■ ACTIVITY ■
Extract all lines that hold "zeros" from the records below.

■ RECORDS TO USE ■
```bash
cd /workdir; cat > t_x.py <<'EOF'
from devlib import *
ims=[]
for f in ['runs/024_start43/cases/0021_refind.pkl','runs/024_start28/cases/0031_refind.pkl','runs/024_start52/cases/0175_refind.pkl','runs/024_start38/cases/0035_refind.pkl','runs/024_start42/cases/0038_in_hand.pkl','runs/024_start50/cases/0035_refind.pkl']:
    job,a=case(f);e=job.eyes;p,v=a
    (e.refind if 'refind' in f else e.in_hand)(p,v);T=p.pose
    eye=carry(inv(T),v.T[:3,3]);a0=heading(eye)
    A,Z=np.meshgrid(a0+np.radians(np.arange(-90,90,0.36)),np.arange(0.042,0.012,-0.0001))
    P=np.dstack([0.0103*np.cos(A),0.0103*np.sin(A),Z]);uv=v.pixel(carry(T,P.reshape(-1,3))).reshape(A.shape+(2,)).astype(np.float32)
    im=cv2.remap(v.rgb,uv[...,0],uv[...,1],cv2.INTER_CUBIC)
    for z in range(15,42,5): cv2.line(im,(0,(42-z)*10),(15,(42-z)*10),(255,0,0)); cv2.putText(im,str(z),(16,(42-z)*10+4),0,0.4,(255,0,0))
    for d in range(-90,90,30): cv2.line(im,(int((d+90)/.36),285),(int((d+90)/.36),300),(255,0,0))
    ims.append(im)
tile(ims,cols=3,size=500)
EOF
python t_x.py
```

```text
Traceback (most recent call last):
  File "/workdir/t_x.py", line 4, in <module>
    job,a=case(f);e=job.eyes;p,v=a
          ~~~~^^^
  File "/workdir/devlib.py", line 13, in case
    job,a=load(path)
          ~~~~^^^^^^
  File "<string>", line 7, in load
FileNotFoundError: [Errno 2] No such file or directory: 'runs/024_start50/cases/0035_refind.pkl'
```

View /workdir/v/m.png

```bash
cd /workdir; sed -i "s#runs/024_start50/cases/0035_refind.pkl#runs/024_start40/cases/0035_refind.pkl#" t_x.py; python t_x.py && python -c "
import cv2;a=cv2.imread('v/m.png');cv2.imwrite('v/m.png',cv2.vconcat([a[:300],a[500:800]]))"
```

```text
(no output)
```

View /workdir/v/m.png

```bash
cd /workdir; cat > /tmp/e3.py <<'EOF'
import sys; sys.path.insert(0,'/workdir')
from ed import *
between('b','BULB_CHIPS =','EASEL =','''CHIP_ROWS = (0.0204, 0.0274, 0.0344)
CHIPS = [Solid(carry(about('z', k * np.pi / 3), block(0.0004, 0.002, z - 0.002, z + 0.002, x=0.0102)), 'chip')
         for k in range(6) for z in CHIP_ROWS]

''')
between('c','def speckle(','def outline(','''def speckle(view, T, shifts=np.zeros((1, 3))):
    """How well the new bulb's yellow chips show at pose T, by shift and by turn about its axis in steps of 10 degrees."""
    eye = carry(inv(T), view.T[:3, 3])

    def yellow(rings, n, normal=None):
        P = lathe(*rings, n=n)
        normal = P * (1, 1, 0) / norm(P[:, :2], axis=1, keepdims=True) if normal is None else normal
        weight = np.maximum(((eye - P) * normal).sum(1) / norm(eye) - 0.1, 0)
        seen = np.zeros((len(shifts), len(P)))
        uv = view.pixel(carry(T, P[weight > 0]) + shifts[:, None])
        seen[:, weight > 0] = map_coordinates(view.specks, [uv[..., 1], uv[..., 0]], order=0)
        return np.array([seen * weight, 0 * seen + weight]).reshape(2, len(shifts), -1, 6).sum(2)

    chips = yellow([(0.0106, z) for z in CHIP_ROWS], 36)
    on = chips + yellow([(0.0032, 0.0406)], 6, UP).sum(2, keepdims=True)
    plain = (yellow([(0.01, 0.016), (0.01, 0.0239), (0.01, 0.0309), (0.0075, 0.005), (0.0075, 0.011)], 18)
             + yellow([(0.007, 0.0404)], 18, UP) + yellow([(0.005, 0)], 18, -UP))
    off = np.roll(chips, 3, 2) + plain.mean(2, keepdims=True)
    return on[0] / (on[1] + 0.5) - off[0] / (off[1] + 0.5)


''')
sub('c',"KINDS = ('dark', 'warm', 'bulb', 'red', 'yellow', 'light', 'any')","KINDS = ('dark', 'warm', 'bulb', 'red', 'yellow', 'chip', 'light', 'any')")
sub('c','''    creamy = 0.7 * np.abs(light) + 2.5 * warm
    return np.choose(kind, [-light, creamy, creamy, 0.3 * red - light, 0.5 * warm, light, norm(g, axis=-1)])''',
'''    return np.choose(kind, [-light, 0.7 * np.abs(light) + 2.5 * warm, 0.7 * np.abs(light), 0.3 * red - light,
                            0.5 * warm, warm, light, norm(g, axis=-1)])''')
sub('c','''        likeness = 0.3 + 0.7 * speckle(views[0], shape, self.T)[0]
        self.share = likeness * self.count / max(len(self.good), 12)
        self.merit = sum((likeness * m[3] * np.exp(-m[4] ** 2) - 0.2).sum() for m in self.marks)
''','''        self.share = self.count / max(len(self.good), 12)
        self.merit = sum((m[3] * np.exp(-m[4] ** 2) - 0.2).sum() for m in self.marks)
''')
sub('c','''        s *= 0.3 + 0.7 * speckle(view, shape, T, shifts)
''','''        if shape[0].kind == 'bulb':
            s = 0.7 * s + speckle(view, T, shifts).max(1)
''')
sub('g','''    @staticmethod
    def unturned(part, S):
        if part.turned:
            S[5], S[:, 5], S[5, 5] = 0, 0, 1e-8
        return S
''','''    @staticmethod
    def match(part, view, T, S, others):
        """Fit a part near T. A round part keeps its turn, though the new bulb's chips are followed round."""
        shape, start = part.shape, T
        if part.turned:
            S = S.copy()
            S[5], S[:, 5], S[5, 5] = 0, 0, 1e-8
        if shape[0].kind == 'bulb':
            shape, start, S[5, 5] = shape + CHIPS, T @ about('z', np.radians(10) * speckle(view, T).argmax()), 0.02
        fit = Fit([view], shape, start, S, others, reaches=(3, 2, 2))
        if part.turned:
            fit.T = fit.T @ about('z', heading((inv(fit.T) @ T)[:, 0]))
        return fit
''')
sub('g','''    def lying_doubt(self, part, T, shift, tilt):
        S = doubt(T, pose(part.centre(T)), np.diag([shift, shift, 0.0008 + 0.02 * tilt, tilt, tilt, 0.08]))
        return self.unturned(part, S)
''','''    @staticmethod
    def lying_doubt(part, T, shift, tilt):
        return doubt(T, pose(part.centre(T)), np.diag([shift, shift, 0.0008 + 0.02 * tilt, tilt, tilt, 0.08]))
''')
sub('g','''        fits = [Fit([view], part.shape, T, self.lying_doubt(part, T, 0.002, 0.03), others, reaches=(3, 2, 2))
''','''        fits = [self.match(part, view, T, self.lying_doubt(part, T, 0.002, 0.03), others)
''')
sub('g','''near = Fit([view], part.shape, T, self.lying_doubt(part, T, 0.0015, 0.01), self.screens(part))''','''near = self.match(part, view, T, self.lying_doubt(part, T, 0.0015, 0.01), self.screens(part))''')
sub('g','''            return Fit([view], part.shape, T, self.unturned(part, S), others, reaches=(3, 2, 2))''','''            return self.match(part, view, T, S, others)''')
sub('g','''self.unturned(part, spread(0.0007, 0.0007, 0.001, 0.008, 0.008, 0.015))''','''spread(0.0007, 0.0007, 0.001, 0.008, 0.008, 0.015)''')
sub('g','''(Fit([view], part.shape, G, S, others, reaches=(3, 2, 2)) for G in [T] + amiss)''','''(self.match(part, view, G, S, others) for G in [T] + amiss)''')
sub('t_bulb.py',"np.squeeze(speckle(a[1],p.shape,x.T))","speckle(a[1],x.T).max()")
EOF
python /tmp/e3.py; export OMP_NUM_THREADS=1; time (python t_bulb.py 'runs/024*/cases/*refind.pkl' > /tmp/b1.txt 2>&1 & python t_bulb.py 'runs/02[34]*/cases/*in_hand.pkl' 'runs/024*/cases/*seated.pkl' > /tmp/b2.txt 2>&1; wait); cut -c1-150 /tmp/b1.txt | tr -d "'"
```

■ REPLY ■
between('c','def speckle(','def outline(','''def speckle(view, T, shifts=np.zeros((1, 3))):
        seen = np.zeros((len(shifts), len(P)))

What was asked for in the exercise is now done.